The Diviners (The Diviners #1) Page 78
“Maybe we’re going about this the wrong way. What if we find the temple he mentions? That way, the police can be there to stop him,” Evie mused. She snapped her fingers. “There’s the Egyptian temple at the Metropolitan Museum of Art.”
“It could mean a synagogue, especially if this is somehow connected to the Klan,” Jericho suggested.
“What about temples of finance—the stock exchange, or the banks!” Evie shouted. It was as if they were playing a strange parlor game, like charades, but with deadly serious stakes.
“Good, very good,” Will said. They discussed it further, making a list of other possible meanings for the temple mentioned in the seventh offering, with Jericho writing each one down.
“I’ll alert Terrence that our killer may strike at any of those places. Now, Evie, can you see if there is anything in the Hale book about religious iconography?” Will commanded from his momentary post near the bay windows.
The street lamps had come on in Central Park. It was just after eight o’clock. They’d been at the books for some time and had missed dinner entirely. Evie’s stomach grumbled.
“Unc, I’m starved. Can’t we come back to it?” Evie begged.
Will looked up at the clock, then at the dark outside the windows. His expression was one of complete surprise. “Oh. So you must be. Why don’t you and Jericho go down to the dining room? I’ll fix myself a sandwich here.”
“I’ll do the same,” Jericho said.
“Then I’ll be all alone,” Evie said. “Jericho, it will do us both good to get out of here.”
“She’s right, Jericho,” Will said. “Go downstairs for a bit.”
Reluctantly, Jericho closed his books and followed Evie to the elevator. She stopped it on the sixth floor and threw open the gate.
“Why are we stopping here?”
“It just occurred to me that Mabel must be starved! Her parents are at a rally tonight, and the poor dear is all alone.”
“She’s probably already had her supper.”
“Oh, no! I know my Mabel. She’s a night owl. Doesn’t eat until late—like a Parisian. It won’t take a minute-ski.”
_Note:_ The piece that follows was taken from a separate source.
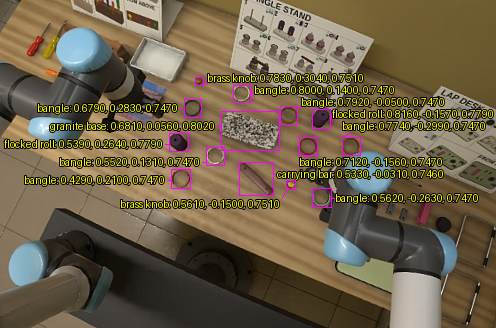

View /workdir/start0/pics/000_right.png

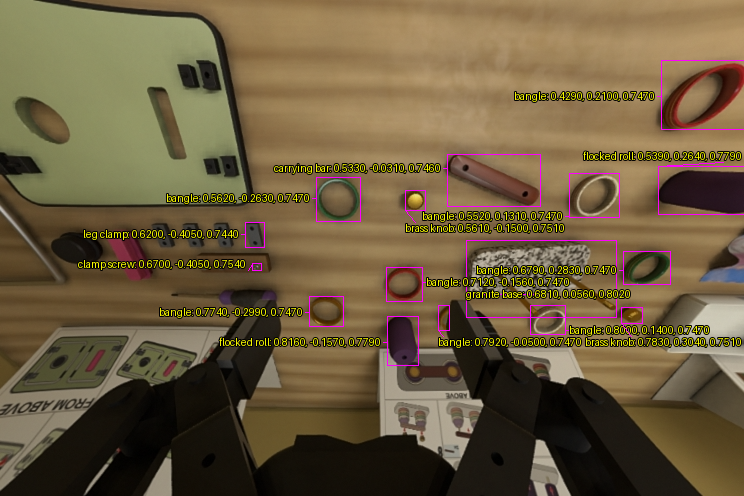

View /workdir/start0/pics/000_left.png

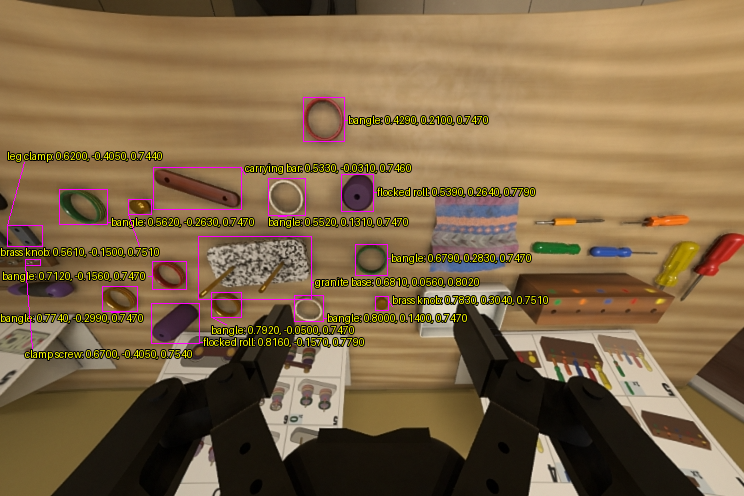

Evie knocked her special knock and Mabel threw the door open, wearing her bathrobe and already talking: “I hope you’ve brought me the man of my dreams…. Oh.”
Evie cleared her throat. “Good evening, Mabel. Jericho and I were just going to have dinner downstairs, if you’d care to join us.” Evie cut her eyes at Jericho beside her.
“Oh. Oh!” Mabel said, looking down at her bathrobe in horror. “Let me just get dressed.”
“Hello, Evie,” Mr. Rose called from the kitchen table, where he sat banging out a story on a typewriter. Evie waved back.
Jericho glowered. “I thought you said they were at a rally.”
“Did I? I must have confused my days. Silly me. Mabesie, darling, do hurry!”
A few minutes later the three of them sat in the dining hall at a banquette under a chandelier that blinked every now and then due to some fault in the wiring. Evie filled Mabel in on the details of the murders and what they’d discovered courtesy of Dr. Poblocki. “This fellow seems to be enacting some sort of strange ancient ritual from a vanished cult. It’s pos-i-tute-ly macabre. What a monster he is!”
“That’s what happens when society neglects and abuses children,” Mabel said, fidgeting with her silverware. “They grow up to be monsters.”
“What an interesting theory! Mabel, you are so clever!” Evie said. “Isn’t she smart, Jericho?”
Jericho did not look up from his chicken and dumplings. Across the table, Mabel mouthed an urgent What are you doing?
Operation Jericho, Evie mouthed back.
“How do you know that’s what happens?” Jericho challenged.
“What do you mean?” Mabel asked.
“How do you know that it’s society that makes monsters?”
“Well, my mother says that when—”
“I didn’t ask what your mother thought,” Jericho interrupted. “Everyone who can read a newspaper knows what your mother thinks. I asked how you know that happens.”
Mabel chased the noodles in her cup of soup with a spoon. She’d eaten an hour earlier and wasn’t the slightest bit hungry. “Well, I’ve been to the slums with my mother and father. I’ve seen the horrors wrought by poverty and ignorance.”
“Then how do you account for the poor, abused soul who grows up to achieve greatness?”